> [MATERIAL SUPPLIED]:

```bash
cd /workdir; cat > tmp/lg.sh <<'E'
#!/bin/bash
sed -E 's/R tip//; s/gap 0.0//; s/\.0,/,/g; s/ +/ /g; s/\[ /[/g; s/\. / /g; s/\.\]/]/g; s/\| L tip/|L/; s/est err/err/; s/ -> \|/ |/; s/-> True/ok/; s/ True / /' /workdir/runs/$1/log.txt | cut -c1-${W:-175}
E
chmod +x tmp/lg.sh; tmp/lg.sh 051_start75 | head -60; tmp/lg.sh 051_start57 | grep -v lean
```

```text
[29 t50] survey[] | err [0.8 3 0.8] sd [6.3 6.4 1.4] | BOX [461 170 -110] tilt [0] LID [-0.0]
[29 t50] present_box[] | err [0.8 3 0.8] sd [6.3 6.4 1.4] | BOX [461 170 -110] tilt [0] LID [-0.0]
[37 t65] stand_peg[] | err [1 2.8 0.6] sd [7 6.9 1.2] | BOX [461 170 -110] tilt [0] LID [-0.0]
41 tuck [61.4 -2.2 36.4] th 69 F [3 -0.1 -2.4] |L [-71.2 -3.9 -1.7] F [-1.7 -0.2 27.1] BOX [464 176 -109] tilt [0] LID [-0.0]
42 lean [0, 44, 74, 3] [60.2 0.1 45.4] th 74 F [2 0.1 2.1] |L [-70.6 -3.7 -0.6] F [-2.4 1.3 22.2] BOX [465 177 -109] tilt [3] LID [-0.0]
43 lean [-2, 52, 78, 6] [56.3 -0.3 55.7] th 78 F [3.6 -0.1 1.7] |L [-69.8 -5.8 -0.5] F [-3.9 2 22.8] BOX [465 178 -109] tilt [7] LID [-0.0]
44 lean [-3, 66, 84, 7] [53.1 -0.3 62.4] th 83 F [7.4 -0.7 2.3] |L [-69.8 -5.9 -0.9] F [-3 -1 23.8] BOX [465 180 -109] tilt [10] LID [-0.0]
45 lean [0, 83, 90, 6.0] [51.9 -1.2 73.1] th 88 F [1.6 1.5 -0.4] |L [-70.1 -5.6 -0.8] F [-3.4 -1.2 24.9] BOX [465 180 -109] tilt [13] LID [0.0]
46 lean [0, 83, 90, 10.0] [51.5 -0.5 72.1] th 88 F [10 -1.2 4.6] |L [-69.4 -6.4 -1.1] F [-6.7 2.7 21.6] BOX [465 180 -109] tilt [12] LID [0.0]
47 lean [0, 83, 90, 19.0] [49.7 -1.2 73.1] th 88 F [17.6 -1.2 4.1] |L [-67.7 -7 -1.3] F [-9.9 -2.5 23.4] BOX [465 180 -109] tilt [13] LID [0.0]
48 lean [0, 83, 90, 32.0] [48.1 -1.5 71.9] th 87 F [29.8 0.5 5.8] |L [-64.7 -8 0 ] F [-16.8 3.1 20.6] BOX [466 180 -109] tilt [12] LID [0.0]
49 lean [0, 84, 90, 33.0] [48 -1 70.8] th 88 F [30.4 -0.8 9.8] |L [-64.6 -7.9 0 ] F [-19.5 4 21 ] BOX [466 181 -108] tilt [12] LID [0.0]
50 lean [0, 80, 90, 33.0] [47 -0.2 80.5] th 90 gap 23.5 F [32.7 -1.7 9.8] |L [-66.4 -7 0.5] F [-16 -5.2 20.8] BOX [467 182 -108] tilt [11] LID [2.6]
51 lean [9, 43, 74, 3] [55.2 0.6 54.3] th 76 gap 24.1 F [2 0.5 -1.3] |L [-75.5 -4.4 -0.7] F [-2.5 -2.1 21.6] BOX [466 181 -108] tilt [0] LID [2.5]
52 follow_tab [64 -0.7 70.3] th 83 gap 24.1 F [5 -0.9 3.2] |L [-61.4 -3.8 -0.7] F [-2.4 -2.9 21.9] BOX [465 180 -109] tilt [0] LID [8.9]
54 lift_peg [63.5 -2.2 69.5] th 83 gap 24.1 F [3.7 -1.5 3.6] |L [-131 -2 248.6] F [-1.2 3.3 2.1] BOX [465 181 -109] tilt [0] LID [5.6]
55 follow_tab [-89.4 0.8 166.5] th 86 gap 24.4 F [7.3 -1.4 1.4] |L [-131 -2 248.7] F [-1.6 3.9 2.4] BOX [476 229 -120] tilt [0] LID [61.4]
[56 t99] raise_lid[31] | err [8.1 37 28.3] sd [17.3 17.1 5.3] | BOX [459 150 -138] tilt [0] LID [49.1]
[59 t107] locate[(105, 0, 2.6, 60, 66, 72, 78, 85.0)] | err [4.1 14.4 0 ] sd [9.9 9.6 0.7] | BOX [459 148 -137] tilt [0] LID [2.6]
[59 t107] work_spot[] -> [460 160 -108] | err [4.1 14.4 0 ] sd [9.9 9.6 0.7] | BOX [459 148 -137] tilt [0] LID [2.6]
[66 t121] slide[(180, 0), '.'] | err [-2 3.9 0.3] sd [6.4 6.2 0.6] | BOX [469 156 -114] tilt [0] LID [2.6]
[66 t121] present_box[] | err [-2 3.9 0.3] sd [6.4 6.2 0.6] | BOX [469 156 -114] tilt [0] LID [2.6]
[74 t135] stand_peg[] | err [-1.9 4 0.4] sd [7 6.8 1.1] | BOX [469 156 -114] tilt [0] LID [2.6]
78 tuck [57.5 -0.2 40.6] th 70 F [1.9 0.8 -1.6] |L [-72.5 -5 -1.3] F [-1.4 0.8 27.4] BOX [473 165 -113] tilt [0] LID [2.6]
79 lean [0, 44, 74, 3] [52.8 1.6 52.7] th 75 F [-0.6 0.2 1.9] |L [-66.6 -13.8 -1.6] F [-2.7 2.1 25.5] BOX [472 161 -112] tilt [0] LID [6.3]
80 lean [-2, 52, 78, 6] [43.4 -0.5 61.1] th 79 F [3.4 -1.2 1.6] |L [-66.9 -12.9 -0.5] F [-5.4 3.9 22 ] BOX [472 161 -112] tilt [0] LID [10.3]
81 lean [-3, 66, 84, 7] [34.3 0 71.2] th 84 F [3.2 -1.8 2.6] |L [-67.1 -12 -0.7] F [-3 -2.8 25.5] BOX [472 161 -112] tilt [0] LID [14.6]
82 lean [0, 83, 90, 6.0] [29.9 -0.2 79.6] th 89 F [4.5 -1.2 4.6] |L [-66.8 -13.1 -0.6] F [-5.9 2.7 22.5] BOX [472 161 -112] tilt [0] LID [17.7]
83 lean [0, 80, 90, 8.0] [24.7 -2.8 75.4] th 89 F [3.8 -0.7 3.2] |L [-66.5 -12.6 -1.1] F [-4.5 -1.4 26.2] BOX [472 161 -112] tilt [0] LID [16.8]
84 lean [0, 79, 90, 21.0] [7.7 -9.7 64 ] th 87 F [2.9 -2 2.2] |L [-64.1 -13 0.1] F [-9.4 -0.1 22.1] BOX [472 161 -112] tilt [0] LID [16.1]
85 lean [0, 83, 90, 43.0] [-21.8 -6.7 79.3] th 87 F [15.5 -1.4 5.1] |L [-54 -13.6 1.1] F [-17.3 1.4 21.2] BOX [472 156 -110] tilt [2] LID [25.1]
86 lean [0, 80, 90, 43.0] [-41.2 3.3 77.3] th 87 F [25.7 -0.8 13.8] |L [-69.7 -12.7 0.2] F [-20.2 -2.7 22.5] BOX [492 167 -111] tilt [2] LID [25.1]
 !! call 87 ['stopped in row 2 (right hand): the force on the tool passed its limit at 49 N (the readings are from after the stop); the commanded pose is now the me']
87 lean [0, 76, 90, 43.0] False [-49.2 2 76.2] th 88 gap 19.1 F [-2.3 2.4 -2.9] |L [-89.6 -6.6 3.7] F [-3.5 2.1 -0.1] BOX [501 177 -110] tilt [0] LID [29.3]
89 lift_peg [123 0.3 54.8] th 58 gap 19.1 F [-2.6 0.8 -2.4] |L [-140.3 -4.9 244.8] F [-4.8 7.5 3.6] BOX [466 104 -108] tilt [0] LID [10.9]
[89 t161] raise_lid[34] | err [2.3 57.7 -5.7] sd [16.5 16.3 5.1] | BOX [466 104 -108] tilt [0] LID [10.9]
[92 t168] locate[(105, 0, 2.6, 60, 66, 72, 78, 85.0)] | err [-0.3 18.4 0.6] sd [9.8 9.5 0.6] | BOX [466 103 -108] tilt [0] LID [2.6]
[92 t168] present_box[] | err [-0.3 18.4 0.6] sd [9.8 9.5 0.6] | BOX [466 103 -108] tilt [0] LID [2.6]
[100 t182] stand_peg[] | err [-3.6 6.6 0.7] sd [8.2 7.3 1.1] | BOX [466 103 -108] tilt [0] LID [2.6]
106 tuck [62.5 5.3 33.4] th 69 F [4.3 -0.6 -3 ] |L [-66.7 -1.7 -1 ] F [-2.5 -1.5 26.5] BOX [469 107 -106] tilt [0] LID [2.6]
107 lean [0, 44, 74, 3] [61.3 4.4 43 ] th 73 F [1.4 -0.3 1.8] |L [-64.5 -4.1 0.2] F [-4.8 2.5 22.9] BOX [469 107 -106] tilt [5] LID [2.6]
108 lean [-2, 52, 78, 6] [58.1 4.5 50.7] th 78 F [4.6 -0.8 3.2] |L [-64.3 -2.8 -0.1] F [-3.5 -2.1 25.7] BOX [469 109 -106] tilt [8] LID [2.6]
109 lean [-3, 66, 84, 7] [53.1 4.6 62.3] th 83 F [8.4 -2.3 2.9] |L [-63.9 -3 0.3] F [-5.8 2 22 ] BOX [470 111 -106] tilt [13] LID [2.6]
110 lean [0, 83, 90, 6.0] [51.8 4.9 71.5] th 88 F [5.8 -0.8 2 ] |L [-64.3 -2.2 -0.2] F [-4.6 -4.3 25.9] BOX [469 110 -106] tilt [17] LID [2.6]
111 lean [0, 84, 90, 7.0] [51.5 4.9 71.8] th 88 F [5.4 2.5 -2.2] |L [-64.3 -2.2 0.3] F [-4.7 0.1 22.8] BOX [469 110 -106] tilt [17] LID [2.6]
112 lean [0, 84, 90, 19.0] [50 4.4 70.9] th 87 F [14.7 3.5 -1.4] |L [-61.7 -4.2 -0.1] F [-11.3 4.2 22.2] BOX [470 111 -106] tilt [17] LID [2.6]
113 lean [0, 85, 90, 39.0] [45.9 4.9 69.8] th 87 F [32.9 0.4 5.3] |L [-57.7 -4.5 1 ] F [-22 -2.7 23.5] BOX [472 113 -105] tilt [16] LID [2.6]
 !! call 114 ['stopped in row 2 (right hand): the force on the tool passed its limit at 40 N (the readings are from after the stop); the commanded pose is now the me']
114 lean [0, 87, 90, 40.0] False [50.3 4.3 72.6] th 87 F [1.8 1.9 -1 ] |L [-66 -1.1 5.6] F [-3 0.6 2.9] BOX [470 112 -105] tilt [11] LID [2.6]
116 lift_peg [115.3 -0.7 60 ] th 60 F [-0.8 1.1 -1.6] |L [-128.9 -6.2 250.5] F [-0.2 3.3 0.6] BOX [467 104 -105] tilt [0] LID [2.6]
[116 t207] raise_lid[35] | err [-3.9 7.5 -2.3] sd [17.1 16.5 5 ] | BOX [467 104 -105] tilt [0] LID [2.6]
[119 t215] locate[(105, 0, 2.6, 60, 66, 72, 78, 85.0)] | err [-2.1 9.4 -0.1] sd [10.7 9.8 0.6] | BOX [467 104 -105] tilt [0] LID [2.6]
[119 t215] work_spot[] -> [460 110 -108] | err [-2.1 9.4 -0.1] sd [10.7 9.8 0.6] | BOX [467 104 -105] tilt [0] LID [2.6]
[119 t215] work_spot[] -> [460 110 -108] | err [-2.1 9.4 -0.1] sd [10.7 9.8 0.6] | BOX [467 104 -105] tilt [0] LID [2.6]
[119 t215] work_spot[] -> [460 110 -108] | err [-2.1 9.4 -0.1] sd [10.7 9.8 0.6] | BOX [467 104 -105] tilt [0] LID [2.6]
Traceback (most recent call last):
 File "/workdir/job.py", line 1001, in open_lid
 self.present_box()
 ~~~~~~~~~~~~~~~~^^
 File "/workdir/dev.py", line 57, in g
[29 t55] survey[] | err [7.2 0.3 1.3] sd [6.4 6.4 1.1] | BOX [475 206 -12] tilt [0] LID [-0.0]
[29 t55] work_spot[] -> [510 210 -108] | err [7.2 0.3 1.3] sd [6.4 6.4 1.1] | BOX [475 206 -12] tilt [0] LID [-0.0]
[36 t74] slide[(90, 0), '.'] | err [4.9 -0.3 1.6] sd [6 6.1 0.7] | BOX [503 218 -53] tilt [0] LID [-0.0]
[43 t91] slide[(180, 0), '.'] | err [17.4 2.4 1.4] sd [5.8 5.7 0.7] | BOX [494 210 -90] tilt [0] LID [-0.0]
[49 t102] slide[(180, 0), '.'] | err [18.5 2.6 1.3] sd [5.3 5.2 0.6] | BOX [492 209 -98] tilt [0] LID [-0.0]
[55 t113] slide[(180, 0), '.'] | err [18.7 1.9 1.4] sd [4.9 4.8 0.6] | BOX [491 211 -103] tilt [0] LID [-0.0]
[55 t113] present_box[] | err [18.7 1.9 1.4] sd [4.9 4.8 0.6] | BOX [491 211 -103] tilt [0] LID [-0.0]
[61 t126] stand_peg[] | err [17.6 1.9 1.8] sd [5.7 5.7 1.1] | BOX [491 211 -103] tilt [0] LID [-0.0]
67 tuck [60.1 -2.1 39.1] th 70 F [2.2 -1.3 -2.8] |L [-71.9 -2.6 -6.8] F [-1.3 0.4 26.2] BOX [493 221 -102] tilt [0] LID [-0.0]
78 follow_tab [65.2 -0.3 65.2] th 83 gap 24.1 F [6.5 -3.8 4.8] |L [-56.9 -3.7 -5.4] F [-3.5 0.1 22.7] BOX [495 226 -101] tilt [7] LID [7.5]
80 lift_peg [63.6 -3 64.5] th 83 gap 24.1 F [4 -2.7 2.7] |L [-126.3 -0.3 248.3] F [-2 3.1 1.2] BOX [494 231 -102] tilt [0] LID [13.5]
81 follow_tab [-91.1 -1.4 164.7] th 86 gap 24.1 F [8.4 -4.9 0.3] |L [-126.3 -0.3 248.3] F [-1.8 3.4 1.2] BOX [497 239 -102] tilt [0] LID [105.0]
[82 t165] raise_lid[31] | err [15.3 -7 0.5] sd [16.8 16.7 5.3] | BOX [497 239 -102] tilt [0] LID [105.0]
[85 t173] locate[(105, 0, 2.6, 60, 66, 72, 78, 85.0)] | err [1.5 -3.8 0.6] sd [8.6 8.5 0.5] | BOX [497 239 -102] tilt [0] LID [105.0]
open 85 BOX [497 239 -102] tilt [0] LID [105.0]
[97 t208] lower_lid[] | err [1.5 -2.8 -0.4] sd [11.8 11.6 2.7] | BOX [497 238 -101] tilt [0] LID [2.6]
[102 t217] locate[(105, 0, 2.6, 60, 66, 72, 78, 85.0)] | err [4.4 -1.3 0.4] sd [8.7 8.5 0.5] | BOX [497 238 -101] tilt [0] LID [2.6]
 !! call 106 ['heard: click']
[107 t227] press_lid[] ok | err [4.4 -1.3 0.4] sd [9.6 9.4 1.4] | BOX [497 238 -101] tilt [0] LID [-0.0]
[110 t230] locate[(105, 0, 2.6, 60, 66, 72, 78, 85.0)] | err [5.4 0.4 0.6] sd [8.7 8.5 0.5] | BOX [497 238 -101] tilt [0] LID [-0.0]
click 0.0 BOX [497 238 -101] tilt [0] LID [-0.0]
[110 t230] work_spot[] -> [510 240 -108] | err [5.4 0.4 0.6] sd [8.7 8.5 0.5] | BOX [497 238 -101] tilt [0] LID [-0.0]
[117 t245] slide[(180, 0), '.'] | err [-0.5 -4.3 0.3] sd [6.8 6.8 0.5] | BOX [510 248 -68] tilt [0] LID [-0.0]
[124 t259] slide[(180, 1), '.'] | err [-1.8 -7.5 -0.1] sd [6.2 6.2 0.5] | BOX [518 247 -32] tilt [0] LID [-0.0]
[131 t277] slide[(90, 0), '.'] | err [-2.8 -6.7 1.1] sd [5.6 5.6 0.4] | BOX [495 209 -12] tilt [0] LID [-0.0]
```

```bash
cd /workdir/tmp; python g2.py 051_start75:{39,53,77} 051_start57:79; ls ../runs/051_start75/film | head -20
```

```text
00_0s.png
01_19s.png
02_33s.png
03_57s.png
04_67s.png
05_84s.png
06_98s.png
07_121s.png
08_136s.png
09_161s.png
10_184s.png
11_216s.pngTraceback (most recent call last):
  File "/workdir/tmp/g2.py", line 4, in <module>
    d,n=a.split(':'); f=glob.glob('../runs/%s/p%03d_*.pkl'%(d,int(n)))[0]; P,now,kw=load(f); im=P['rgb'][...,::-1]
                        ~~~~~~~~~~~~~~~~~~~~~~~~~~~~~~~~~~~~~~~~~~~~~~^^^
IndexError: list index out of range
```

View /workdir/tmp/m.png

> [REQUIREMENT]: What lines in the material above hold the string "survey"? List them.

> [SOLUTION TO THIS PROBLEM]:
[29 t50] survey[] | err [0.8 3 0.8] sd [6.3 6.4 1.4] | BOX [461 170 -110] tilt [0] LID [-0.0]
[29 t55] survey[] | err [7.2 0.3 1.3] sd [6.4 6.4 1.1] | BOX [475 206 -12] tilt [0] LID [-0.0]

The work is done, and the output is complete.